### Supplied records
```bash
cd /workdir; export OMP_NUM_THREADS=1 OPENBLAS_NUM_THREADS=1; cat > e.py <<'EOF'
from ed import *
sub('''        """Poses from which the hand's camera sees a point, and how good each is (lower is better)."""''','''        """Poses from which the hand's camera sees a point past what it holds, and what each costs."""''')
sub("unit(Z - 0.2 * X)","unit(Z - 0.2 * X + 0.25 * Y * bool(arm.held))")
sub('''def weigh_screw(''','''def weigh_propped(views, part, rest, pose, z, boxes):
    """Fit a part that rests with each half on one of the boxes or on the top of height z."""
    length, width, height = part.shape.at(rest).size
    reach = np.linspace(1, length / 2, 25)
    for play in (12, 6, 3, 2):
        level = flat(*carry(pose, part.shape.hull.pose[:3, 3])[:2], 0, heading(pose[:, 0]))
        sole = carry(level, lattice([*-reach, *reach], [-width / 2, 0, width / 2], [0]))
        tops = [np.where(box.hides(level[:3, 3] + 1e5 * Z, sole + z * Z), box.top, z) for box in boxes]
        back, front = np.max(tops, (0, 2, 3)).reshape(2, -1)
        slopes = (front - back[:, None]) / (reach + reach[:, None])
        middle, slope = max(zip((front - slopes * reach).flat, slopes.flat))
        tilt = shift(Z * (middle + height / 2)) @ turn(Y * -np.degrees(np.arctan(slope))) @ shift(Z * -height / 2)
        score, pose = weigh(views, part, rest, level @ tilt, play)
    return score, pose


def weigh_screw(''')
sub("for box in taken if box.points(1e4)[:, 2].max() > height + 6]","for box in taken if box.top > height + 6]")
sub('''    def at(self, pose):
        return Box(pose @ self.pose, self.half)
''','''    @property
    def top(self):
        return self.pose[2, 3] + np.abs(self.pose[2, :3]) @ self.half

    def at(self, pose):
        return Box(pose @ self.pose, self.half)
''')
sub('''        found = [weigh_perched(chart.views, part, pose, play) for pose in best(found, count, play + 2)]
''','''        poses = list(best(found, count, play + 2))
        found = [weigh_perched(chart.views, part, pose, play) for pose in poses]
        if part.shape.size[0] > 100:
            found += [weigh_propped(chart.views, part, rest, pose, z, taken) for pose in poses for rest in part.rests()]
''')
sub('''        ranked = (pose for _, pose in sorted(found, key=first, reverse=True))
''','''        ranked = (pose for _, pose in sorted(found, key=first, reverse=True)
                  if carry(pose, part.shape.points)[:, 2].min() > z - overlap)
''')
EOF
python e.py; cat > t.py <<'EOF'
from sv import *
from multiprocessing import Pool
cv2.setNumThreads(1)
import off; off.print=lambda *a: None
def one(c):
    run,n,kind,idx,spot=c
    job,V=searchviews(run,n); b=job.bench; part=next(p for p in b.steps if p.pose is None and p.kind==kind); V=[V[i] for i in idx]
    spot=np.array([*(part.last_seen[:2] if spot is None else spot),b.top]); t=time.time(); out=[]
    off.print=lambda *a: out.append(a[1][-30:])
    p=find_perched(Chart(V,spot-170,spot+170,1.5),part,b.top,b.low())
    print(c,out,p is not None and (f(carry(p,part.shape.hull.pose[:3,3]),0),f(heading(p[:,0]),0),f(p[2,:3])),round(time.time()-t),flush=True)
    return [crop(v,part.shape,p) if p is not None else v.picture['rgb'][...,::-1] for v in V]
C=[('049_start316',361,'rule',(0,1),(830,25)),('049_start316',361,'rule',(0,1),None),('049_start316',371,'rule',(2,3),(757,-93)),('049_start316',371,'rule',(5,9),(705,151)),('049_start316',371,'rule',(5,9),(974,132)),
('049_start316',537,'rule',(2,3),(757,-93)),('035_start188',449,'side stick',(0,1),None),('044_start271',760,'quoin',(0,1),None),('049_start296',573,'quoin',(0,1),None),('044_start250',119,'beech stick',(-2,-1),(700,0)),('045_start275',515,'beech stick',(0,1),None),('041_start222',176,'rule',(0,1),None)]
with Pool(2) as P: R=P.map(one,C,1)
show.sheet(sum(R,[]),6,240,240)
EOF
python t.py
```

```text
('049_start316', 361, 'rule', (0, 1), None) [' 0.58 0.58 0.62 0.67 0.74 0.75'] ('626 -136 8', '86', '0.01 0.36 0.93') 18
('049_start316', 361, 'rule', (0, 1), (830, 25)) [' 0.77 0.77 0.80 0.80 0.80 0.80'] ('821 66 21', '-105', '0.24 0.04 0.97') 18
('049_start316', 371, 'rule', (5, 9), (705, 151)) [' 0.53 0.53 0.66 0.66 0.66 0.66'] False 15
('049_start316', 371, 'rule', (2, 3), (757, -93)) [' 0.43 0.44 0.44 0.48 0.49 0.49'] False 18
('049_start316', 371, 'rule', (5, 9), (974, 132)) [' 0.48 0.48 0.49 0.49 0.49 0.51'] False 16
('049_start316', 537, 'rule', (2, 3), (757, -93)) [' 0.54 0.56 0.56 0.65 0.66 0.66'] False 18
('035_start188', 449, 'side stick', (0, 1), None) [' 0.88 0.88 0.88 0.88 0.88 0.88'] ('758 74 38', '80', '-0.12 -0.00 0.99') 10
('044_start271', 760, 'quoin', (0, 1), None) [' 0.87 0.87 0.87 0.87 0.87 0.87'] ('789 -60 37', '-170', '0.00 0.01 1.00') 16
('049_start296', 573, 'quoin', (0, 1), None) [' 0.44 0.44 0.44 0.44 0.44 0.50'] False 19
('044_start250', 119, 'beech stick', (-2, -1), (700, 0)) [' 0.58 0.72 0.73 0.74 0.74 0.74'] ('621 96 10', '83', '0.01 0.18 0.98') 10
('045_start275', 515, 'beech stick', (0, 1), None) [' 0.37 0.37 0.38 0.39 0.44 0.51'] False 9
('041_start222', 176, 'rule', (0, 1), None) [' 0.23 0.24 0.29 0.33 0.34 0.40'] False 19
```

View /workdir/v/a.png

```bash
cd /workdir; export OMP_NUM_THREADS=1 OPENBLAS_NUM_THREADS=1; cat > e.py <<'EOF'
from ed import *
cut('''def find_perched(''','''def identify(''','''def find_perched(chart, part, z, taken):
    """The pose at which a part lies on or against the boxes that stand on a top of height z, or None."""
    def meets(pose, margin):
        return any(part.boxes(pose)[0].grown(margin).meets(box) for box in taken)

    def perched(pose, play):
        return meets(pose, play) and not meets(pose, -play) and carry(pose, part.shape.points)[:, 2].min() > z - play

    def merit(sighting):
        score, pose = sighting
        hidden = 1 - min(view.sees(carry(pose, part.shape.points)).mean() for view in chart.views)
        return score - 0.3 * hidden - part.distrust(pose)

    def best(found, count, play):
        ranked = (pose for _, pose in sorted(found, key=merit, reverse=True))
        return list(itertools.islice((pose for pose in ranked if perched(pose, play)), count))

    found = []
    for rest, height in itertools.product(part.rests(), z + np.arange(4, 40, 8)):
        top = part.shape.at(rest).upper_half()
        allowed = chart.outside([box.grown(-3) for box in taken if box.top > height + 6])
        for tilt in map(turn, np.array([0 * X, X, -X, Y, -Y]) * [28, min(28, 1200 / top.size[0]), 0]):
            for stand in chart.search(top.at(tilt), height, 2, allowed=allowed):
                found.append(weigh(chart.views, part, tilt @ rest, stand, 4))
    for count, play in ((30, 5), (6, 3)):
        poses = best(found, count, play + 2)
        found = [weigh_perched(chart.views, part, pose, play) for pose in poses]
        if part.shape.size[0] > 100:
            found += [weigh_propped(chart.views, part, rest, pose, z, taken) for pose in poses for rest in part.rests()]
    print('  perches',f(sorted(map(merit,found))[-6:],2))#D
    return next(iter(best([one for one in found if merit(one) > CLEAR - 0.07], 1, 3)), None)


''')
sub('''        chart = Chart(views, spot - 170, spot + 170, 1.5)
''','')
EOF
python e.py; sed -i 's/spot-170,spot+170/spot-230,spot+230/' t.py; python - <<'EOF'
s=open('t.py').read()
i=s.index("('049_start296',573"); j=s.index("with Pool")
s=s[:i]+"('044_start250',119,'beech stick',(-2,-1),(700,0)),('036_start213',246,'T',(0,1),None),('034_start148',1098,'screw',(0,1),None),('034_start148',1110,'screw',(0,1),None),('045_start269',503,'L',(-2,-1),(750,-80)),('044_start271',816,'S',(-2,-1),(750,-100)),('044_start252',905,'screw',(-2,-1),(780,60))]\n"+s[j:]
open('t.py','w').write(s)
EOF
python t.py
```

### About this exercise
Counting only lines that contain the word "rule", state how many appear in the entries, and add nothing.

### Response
9